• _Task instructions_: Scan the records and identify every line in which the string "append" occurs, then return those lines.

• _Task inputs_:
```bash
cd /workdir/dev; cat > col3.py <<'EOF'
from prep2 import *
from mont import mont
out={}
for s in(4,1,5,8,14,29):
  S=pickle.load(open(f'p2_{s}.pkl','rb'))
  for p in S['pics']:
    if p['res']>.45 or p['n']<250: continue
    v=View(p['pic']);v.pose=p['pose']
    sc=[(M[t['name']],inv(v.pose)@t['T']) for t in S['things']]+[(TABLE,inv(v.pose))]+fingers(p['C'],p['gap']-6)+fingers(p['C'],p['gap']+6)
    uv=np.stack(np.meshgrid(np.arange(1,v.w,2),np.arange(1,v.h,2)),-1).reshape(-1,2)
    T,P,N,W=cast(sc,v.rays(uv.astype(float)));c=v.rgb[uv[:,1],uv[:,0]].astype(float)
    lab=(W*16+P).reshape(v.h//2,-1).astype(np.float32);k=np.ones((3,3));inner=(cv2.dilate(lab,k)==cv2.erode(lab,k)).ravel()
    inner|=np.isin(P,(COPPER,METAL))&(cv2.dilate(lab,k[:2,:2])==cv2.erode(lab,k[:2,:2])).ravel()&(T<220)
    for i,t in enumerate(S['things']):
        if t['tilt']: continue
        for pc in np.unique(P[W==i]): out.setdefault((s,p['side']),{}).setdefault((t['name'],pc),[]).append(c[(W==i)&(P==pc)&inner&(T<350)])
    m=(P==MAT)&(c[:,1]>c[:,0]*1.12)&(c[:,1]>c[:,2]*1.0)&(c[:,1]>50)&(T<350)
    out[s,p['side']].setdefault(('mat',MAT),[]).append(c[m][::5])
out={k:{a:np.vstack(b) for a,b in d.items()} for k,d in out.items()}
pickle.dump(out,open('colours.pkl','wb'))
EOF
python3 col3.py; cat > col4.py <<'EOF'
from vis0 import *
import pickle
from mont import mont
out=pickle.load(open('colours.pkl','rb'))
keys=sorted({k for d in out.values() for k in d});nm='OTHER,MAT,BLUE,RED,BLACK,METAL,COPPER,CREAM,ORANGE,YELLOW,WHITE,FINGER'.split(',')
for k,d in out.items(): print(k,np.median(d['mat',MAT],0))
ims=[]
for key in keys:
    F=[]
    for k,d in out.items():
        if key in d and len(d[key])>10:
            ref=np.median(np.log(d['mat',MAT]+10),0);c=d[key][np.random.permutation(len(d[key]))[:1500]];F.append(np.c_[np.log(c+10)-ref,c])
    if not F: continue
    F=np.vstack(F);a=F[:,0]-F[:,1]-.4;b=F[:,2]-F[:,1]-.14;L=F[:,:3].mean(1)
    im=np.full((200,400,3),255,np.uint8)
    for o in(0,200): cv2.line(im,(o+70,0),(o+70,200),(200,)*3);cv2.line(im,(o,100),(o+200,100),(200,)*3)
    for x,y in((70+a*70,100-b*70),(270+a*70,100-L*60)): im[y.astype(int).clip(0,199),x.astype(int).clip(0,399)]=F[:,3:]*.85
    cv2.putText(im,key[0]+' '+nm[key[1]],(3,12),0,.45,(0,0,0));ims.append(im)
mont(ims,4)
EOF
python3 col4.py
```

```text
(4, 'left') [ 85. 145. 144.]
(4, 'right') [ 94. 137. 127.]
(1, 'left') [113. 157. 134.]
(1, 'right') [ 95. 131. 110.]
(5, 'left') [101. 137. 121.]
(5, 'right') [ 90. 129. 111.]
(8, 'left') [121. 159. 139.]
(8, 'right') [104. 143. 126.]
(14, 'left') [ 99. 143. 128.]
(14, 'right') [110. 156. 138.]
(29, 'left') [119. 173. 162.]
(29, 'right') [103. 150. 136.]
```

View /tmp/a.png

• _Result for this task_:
        for pc in np.unique(P[W==i]): out.setdefault((s,p['side']),{}).setdefault((t['name'],pc),[]).append(c[(W==i)&(P==pc)&inner&(T<350)])
    out[s,p['side']].setdefault(('mat',MAT),[]).append(c[m][::5])
            ref=np.median(np.log(d['mat',MAT]+10),0);c=d[key][np.random.permutation(len(d[key]))[:1500]];F.append(np.c_[np.log(c+10)-ref,c])
    cv2.putText(im,key[0]+' '+nm[key[1]],(3,12),0,.45,(0,0,0));ims.append(im)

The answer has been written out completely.